Selain Partai Demokrat, Fraksi Partai Keadilan Sejahtera (PKS) juga menolak penetapan RUU Cipta Kerja menjadi Undang-Undang. Sisanya, tujuh fraksi lain, menyetujui pembahasan RUU Cipta Kerja dibawa ke rapat paripurna. Beberapa dengan catatan, seperti Partai Persatuan Pembangunan (PPP).

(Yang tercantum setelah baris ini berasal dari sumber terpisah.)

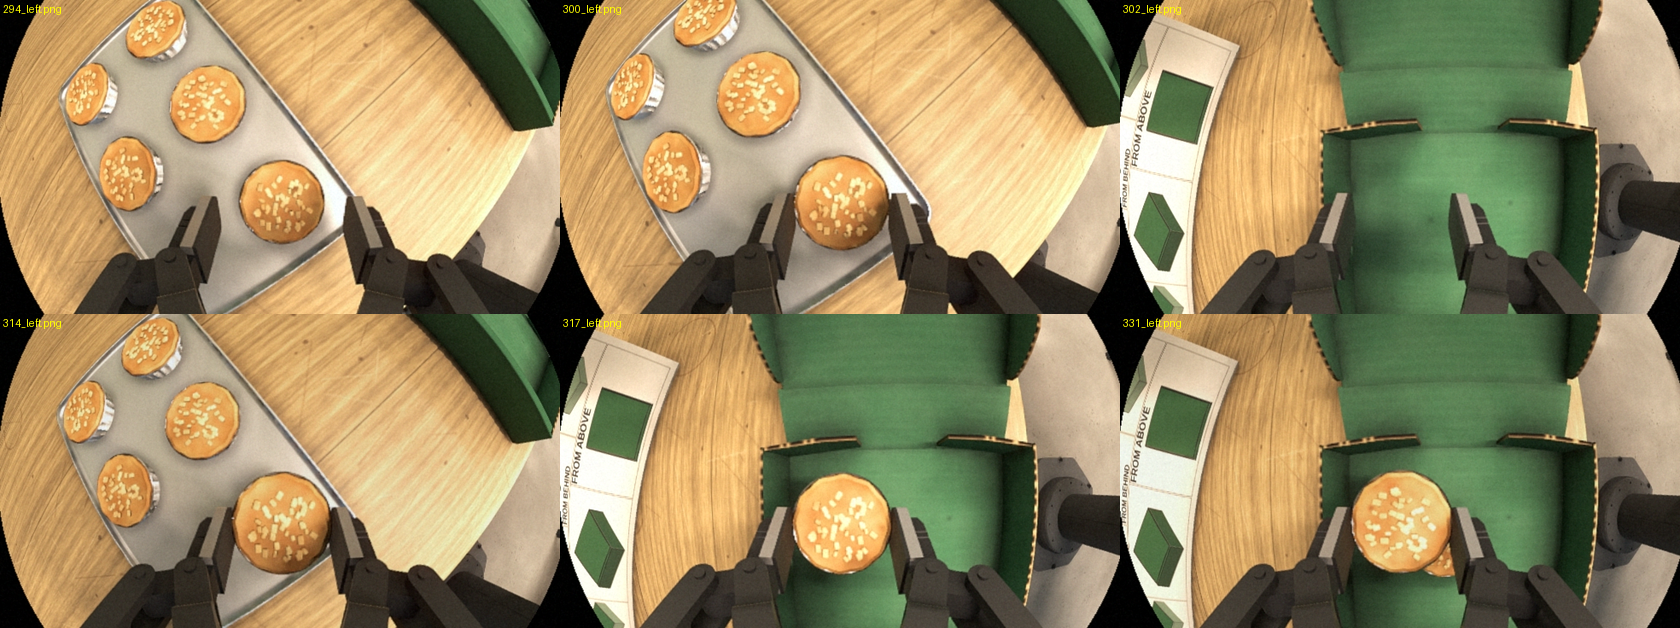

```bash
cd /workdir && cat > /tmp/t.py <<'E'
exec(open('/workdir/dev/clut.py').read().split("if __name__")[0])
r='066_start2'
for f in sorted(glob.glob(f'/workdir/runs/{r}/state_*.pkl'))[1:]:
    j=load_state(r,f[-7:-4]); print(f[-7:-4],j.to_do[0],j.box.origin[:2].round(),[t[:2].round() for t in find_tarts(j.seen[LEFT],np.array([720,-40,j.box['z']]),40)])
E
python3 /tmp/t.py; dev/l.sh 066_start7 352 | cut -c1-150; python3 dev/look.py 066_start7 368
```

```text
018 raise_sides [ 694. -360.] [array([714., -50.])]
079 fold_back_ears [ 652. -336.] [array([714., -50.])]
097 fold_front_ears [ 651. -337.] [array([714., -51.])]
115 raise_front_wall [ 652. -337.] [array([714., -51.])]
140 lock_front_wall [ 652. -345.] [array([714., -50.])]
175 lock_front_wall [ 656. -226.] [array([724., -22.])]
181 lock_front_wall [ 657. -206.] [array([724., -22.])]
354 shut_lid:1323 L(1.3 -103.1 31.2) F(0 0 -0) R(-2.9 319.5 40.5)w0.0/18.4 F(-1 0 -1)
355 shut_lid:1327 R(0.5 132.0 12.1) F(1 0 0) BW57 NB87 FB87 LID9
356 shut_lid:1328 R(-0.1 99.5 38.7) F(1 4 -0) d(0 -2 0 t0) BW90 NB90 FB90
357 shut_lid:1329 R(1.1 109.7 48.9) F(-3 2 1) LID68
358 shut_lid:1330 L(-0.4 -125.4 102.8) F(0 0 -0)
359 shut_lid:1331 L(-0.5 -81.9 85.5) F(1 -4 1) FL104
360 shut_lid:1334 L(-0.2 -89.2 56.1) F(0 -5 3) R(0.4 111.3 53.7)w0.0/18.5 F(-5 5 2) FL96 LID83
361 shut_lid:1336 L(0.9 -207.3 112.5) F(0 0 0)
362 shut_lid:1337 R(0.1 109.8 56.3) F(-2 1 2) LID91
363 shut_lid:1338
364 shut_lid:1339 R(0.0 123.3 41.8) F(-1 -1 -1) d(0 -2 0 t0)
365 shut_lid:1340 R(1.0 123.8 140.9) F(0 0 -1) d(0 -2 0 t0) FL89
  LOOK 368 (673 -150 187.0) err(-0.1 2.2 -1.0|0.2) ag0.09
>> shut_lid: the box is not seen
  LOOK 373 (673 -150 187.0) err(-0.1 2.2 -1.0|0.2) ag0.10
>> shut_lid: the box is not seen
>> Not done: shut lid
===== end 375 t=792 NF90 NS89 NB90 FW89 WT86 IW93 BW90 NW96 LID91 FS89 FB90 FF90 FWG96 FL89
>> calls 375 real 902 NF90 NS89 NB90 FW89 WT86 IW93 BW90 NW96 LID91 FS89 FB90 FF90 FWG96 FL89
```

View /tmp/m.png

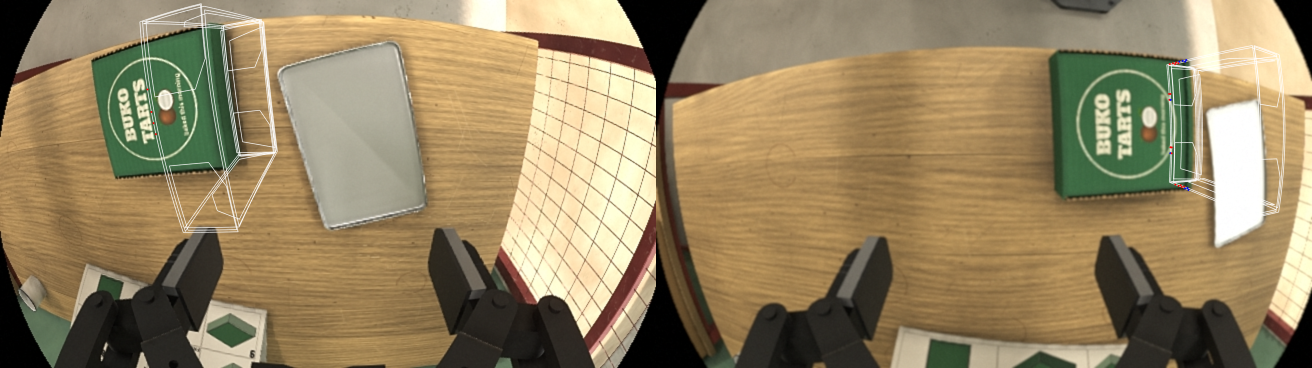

Menteri Koordinator Bidang Perekonomian Airlangga Hartarto yang hadir dalam rapat menerima catatan dan kritik dari Partai Demokrat dan PKS. Dirinya mengatakan terbuka untuk berdialog soal RUU Cipta Kerja. “Kami bisa menjelaskan. Apabila diperlukan, kami siap hadir di Fraksi PKS atau Partai Demokrat sambil kita menunggu rapat paripurna,” ujar dia.